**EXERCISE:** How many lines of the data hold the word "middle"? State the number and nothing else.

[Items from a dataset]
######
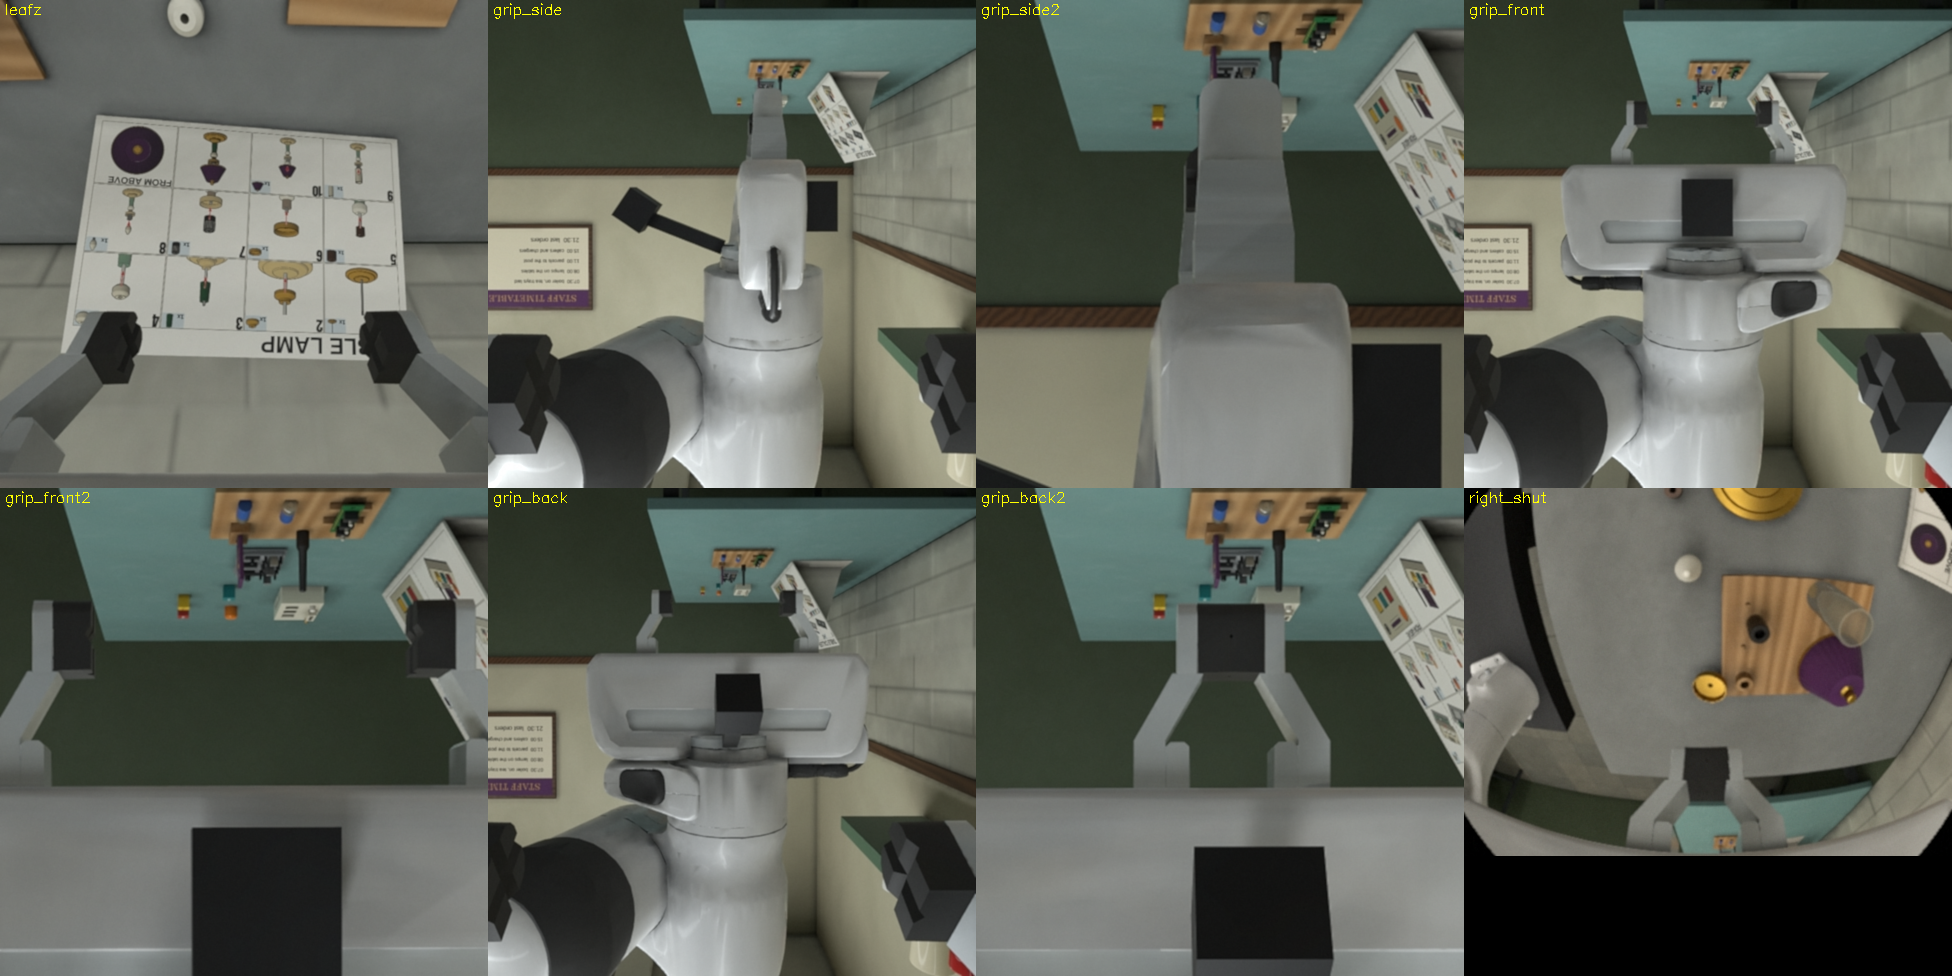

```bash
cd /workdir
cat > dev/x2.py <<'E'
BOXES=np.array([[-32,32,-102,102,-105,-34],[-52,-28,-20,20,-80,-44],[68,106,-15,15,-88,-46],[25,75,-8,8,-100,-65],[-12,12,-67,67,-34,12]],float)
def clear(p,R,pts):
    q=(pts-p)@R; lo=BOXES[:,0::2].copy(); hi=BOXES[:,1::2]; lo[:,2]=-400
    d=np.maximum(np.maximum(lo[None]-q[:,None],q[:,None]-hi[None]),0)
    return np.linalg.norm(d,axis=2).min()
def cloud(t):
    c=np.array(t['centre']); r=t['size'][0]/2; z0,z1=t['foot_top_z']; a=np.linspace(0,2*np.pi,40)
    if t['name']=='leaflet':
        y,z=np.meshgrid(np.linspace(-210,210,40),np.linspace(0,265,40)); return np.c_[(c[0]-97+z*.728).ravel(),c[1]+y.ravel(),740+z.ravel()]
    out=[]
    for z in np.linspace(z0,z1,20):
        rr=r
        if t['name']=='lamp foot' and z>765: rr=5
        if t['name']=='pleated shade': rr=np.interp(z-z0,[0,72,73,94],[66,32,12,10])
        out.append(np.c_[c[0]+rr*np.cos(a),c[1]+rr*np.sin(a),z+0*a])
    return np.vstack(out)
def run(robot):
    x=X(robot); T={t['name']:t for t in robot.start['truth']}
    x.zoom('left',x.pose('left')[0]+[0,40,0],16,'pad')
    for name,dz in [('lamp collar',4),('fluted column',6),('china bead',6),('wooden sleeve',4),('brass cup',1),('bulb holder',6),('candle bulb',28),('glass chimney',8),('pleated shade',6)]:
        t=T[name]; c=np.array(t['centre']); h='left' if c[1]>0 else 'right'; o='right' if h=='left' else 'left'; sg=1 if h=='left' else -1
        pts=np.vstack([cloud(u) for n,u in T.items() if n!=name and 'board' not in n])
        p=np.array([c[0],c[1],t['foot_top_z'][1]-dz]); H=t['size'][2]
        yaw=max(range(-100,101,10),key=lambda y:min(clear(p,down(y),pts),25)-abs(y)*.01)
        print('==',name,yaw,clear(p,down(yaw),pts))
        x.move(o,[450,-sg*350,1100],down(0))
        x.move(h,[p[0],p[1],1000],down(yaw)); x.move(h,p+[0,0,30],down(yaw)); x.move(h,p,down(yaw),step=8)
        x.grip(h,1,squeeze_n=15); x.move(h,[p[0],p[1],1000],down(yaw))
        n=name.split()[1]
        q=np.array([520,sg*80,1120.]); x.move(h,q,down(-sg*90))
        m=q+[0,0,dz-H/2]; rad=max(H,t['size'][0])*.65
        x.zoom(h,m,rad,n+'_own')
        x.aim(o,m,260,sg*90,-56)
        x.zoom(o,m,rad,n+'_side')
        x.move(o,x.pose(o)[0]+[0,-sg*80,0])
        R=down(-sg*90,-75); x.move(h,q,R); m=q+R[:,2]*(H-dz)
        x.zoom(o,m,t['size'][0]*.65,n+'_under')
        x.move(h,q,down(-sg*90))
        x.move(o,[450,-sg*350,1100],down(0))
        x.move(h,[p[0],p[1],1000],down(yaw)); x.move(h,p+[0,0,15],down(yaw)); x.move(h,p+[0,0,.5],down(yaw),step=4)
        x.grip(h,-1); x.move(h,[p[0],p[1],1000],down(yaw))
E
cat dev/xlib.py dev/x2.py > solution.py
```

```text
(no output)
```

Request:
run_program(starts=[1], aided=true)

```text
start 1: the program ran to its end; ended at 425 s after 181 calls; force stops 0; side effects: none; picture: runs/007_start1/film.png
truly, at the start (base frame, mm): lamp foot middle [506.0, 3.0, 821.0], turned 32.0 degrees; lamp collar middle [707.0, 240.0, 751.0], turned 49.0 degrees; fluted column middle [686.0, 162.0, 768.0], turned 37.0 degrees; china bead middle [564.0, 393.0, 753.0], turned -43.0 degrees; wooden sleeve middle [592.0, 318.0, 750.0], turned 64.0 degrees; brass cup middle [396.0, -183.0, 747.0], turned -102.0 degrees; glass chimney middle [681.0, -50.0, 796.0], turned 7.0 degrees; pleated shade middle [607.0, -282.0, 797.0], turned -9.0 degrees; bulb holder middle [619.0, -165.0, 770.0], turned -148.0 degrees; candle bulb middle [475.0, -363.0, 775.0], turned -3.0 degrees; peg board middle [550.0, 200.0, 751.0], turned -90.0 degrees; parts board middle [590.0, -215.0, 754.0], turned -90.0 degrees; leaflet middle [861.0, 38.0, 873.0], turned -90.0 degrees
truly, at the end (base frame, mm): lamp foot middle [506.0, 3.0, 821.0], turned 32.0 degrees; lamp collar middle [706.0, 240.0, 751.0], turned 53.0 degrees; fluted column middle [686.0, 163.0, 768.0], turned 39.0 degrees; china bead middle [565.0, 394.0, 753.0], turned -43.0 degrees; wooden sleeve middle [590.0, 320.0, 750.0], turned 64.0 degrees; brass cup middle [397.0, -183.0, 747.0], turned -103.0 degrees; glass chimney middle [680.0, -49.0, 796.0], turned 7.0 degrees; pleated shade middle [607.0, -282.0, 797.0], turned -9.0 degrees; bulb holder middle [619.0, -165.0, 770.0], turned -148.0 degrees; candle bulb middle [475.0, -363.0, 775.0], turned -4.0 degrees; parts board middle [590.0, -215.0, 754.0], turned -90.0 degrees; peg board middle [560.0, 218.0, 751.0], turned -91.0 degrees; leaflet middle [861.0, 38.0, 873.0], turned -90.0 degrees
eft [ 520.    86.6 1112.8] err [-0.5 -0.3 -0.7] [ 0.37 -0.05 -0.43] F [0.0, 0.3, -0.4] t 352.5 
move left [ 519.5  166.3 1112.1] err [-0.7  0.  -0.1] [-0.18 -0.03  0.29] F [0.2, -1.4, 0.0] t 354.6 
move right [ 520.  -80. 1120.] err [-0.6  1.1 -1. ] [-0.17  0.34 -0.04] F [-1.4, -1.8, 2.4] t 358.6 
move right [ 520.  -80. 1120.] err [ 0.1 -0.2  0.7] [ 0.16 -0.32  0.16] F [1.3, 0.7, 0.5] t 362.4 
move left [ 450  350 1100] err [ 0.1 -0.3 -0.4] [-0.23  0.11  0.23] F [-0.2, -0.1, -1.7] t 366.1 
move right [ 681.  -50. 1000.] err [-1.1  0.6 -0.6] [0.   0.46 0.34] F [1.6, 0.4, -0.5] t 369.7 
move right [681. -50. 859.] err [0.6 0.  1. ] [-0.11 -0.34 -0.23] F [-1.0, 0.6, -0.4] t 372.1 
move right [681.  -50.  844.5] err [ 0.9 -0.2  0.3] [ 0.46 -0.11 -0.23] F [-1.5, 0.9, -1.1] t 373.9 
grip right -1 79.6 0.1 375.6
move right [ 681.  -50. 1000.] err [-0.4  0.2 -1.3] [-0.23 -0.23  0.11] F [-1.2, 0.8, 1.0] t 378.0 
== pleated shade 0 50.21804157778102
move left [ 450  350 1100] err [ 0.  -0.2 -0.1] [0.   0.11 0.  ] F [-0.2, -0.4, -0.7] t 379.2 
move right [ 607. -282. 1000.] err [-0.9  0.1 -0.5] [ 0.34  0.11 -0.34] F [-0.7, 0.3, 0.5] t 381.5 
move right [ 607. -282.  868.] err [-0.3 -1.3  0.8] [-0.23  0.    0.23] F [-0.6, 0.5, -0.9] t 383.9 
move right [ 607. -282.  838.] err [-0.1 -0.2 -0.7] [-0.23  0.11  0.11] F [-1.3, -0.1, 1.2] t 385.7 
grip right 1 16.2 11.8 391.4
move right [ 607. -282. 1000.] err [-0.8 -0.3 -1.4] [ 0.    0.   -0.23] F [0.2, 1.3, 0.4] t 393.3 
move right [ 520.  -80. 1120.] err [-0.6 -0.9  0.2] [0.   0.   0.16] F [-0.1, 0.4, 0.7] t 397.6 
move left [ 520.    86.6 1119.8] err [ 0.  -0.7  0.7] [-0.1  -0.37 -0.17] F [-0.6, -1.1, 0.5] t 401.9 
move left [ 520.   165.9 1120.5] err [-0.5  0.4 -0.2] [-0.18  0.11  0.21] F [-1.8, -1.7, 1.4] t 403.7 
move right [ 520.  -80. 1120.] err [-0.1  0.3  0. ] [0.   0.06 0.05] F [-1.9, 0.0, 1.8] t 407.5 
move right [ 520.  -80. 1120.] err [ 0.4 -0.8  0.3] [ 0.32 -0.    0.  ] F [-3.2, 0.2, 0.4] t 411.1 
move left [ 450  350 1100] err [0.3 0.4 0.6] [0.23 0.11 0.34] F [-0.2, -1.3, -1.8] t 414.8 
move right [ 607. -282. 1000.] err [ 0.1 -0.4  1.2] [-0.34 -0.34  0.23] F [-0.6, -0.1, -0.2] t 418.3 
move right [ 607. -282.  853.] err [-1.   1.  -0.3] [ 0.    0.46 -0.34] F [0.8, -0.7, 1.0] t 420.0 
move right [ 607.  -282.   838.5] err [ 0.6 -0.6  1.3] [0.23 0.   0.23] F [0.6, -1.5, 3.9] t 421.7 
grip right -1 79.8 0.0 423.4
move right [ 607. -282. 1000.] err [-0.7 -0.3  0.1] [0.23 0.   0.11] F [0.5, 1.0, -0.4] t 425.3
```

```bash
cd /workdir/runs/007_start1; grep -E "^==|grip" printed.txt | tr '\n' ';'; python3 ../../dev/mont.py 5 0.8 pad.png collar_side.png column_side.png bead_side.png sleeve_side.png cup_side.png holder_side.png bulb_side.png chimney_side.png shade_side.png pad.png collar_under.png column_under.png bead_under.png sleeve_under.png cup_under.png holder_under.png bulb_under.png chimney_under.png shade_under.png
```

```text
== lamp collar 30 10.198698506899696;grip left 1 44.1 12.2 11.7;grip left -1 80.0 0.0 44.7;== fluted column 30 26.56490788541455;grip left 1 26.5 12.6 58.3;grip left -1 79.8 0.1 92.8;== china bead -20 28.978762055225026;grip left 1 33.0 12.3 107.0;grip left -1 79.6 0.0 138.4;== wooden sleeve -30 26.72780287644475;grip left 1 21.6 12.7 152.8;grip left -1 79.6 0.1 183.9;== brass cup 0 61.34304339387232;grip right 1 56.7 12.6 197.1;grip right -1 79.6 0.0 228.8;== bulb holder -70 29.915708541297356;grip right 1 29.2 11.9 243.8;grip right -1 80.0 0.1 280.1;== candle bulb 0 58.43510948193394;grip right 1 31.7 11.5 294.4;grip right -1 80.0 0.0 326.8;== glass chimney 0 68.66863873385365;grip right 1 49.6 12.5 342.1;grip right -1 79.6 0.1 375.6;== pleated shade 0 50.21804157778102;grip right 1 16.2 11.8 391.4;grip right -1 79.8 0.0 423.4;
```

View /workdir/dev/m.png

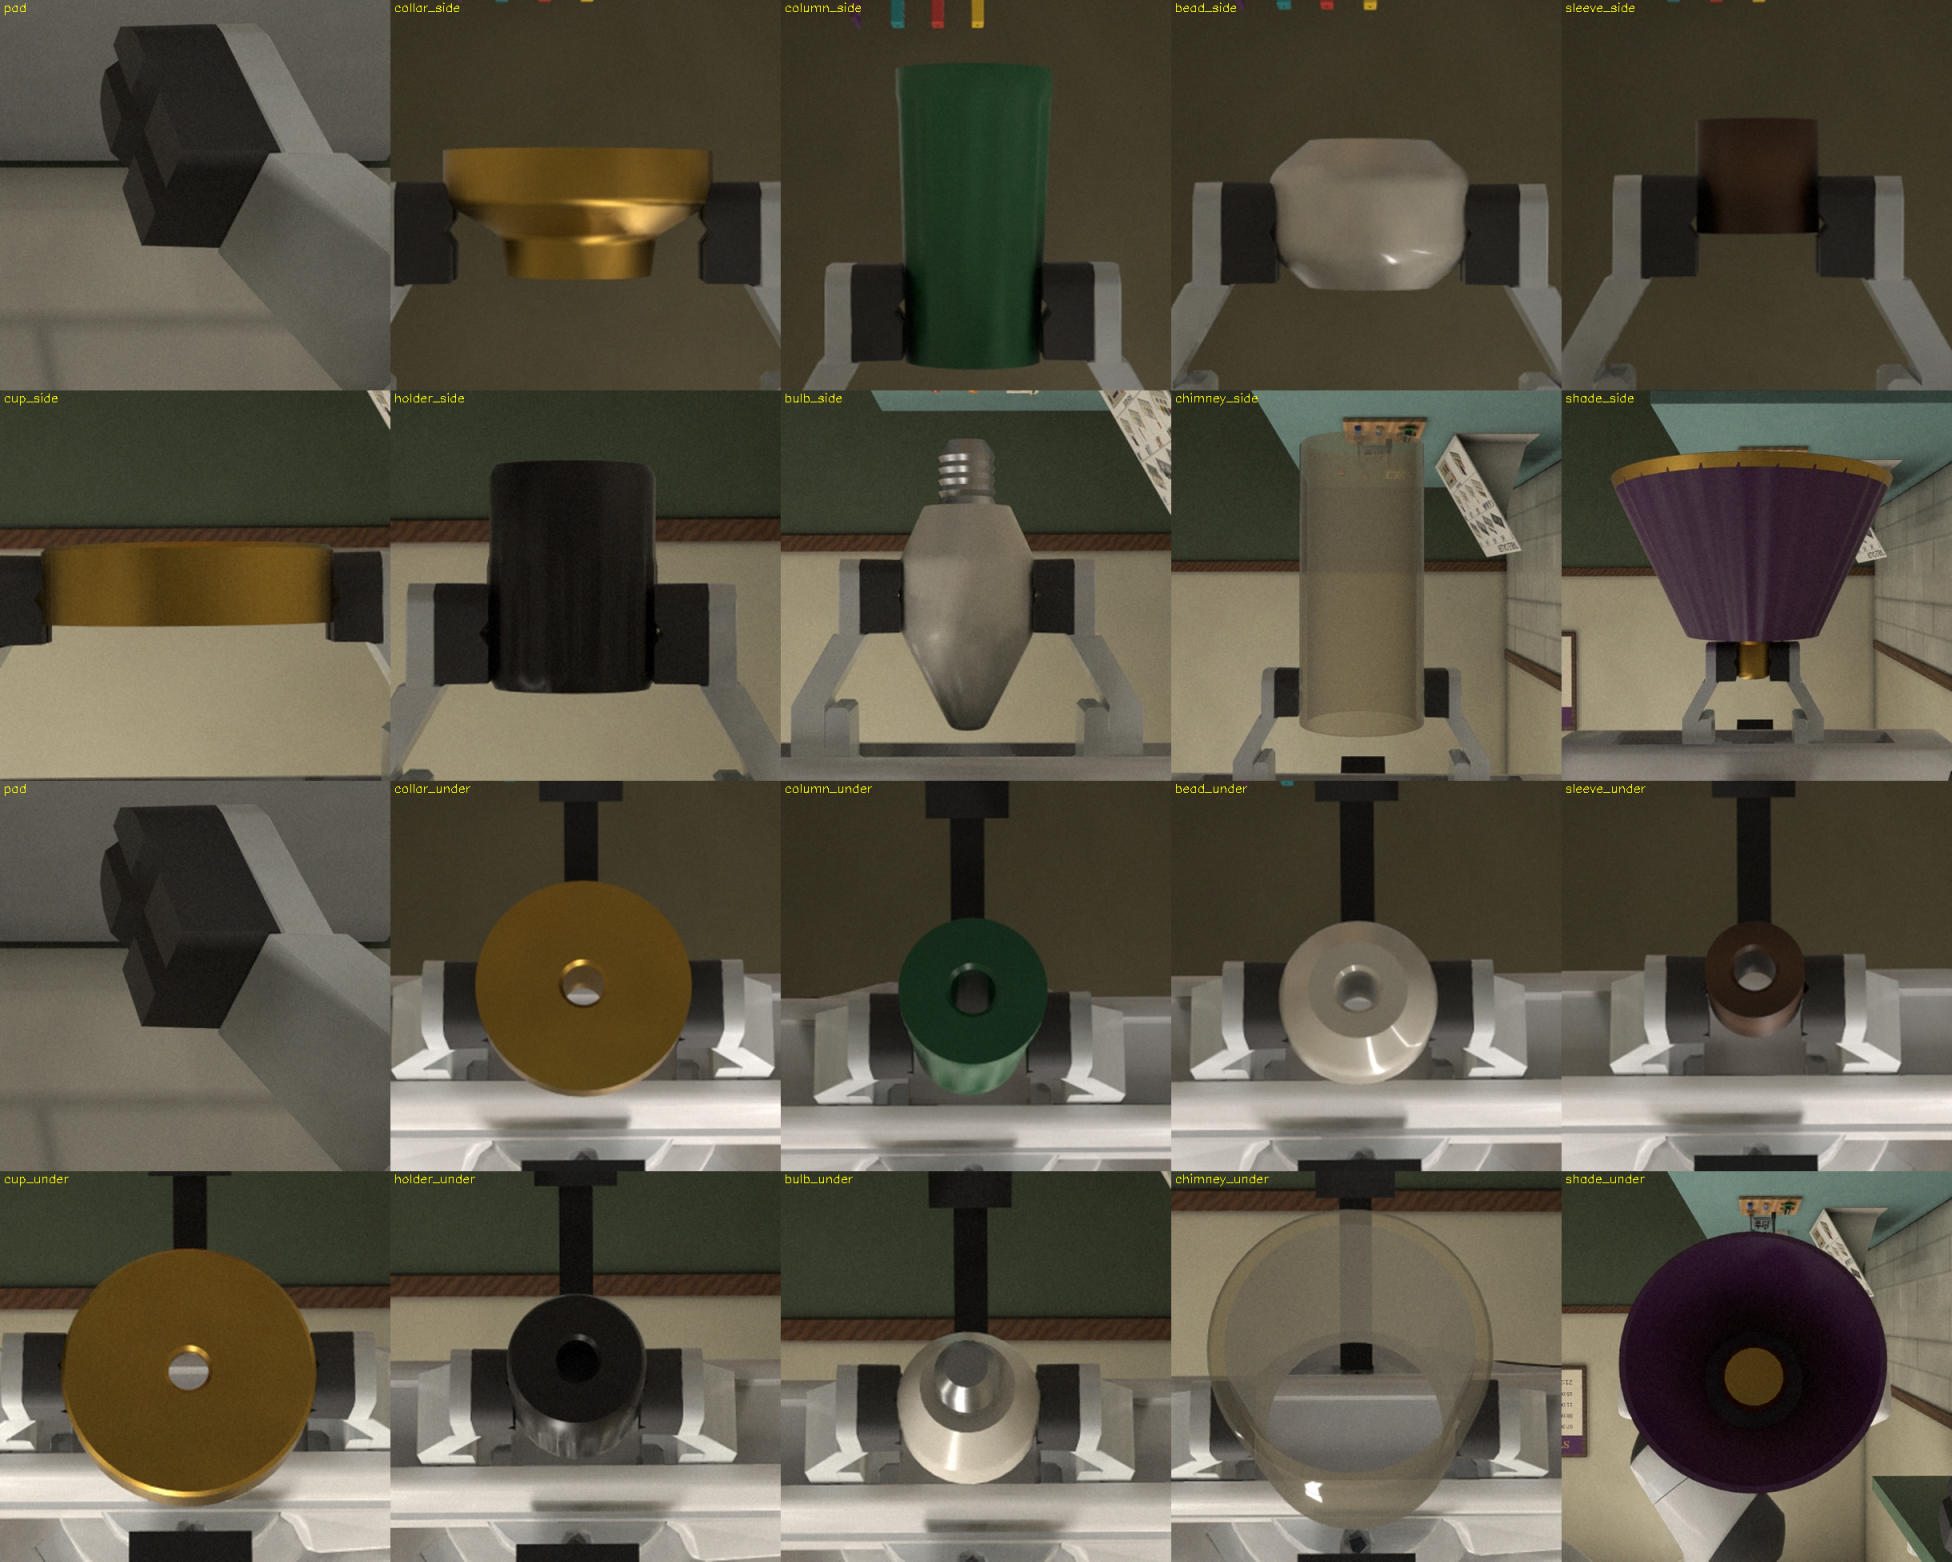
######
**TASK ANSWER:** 2